- Argentine promotional poster
- Directed by: Nikola Tanhofer
- Written by: Zvonimir Berković Tomislav Butorac
- Starring: Đurđa Ivezić Boris Buzančić Antun Vrdoljak Vanja Drach Marijan Lovrić
- Cinematography: Slavko Zalar
- Edited by: Radojka Tanhofer
- Music by: Dragutin Savin
- Release date: July 15, 1958;
- Running time: 105 minutes
- Country: Yugoslavia
- Language: Serbo-Croatian

= H-8 (film) =

H-8 is a 1958 Yugoslav film directed by Nikola Tanhofer starring Đurđa Ivezić, Boris Buzančić, and Antun Vrdoljak.

==Plot==

During a rainstorm, a reckless car driver causes the collision of a bus and a truck on a two-lane road between Zagreb and Belgrade.

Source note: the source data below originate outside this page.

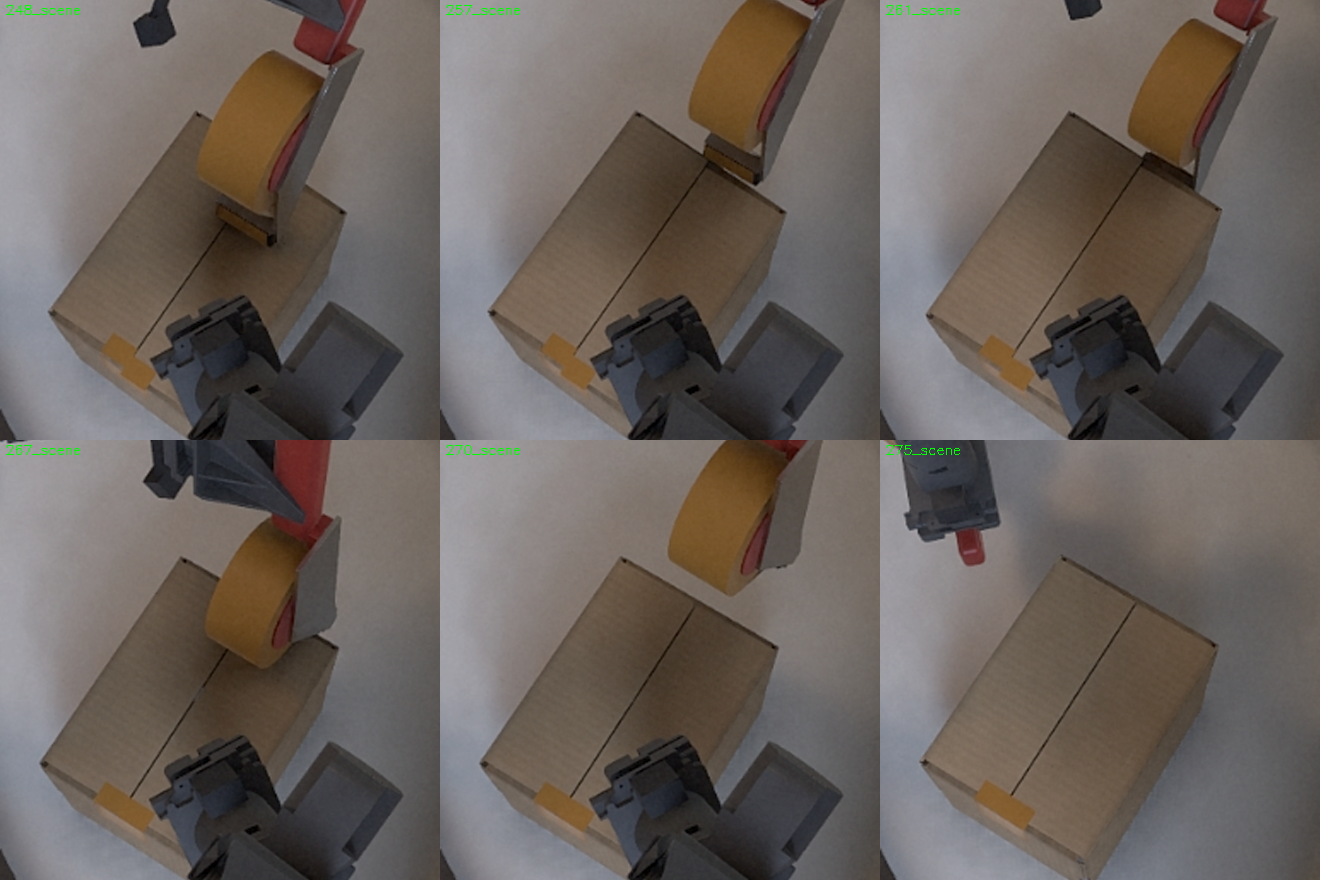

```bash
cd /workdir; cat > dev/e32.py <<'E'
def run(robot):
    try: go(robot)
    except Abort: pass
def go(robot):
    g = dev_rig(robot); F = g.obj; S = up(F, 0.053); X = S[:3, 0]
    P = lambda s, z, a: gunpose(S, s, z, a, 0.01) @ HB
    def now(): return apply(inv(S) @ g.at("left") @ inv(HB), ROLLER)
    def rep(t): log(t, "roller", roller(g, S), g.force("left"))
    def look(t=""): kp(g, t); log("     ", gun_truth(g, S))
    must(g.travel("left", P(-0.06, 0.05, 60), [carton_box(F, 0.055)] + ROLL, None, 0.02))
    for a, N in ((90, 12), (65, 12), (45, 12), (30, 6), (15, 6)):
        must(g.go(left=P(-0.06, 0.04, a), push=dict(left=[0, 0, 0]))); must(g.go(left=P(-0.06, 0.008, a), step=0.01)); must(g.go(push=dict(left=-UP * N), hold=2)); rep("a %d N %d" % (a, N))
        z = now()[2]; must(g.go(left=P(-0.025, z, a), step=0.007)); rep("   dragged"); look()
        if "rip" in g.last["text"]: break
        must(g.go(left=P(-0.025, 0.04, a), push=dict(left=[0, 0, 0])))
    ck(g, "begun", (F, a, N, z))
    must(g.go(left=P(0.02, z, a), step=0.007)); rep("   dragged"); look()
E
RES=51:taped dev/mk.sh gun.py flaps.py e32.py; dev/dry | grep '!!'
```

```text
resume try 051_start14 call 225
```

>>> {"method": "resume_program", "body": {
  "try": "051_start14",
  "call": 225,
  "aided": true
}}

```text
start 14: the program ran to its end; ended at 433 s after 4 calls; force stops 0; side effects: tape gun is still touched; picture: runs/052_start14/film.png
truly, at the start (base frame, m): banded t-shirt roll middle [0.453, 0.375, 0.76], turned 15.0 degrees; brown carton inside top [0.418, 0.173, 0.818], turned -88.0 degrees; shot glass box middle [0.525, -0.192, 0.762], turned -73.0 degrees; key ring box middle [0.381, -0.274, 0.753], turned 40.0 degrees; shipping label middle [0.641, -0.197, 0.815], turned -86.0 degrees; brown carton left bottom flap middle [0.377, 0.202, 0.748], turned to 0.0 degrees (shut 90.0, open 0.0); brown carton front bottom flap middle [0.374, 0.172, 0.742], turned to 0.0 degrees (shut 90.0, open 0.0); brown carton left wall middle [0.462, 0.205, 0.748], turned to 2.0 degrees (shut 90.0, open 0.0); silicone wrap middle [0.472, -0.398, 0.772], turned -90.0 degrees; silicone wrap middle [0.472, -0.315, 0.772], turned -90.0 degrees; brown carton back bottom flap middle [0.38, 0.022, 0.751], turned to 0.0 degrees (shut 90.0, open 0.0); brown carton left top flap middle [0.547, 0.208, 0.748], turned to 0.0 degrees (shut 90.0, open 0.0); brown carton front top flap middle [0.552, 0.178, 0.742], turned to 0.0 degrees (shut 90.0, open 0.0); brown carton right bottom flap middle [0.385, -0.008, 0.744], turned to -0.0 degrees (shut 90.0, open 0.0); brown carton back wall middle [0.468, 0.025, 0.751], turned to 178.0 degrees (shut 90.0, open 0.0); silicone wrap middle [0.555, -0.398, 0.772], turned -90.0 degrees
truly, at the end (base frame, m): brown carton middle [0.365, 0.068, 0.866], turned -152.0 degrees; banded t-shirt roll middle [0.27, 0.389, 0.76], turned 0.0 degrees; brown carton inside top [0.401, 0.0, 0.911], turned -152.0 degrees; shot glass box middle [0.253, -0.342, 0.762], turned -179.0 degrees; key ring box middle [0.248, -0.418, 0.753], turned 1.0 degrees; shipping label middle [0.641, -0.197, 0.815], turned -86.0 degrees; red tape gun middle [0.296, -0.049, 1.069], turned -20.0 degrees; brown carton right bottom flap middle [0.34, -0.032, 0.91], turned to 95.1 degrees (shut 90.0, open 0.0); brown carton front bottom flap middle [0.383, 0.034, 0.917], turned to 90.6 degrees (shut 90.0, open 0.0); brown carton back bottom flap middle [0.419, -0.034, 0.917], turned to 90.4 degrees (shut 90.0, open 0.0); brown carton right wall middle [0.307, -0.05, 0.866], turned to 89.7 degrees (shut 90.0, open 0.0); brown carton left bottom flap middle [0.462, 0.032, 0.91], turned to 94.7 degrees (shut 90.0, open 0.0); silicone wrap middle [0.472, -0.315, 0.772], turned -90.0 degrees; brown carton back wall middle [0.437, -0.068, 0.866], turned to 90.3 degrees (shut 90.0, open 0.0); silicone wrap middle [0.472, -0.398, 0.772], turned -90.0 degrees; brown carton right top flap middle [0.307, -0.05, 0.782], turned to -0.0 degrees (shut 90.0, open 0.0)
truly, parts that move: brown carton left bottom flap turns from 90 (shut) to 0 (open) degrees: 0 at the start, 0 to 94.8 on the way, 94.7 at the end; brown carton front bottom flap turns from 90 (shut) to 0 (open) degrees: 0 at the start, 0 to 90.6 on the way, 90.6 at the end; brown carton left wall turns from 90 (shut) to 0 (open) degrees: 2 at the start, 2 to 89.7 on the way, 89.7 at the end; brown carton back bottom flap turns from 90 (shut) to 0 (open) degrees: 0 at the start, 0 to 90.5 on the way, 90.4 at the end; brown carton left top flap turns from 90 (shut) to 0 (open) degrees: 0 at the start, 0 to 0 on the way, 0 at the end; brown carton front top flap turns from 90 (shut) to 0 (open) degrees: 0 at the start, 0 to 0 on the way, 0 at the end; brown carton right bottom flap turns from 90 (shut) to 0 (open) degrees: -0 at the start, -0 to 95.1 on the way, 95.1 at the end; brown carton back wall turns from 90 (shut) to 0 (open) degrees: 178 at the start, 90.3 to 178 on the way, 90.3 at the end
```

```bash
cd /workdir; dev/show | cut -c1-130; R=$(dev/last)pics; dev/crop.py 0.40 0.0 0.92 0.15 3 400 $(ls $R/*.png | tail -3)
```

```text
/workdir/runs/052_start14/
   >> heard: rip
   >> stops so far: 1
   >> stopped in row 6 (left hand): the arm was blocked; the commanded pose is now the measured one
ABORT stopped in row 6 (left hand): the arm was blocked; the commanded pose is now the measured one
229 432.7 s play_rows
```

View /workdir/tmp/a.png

The film covers the events on the bus and the truck leading up to the crash, and the lives of the characters who end up in the crash.

== Cast ==
- Đurđa Ivezić as Alma Novak
- Boris Buzančić as Journalist Boris
- Antun Vrdoljak as Photographer
- Vanja Drach as Krešo
- Marijan Lovrić as Rudolf Knez
- Mira Nikolić as Young Mother
- Antun Nalis as Thief Ivica
- Mia Oremović
- Stane Sever
- Pero Kvrgić
- Marija Kohn
- Fabijan Šovagović
- Ljubica Jović
- Ivan Šubić
- Siniša Knaflec

==Background==
The movie is based on a true story, in which the driver that caused a fatal 1957 bus-truck collision was never identified. "H-8" is the beginning of that driver's license plate, the only available information on the culprit's vehicle.

==Reception==
In a 1999 poll among 44 Croatian film critics and film historians, H-8 placed second in the list of all-time best Croatian films, behind One Song a Day Takes Mischief Away. In a similar 2020 poll, it placed first.

== Awards ==
- H-8 won the Big Golden Arena for Best Film at the 1958 Pula Film Festival.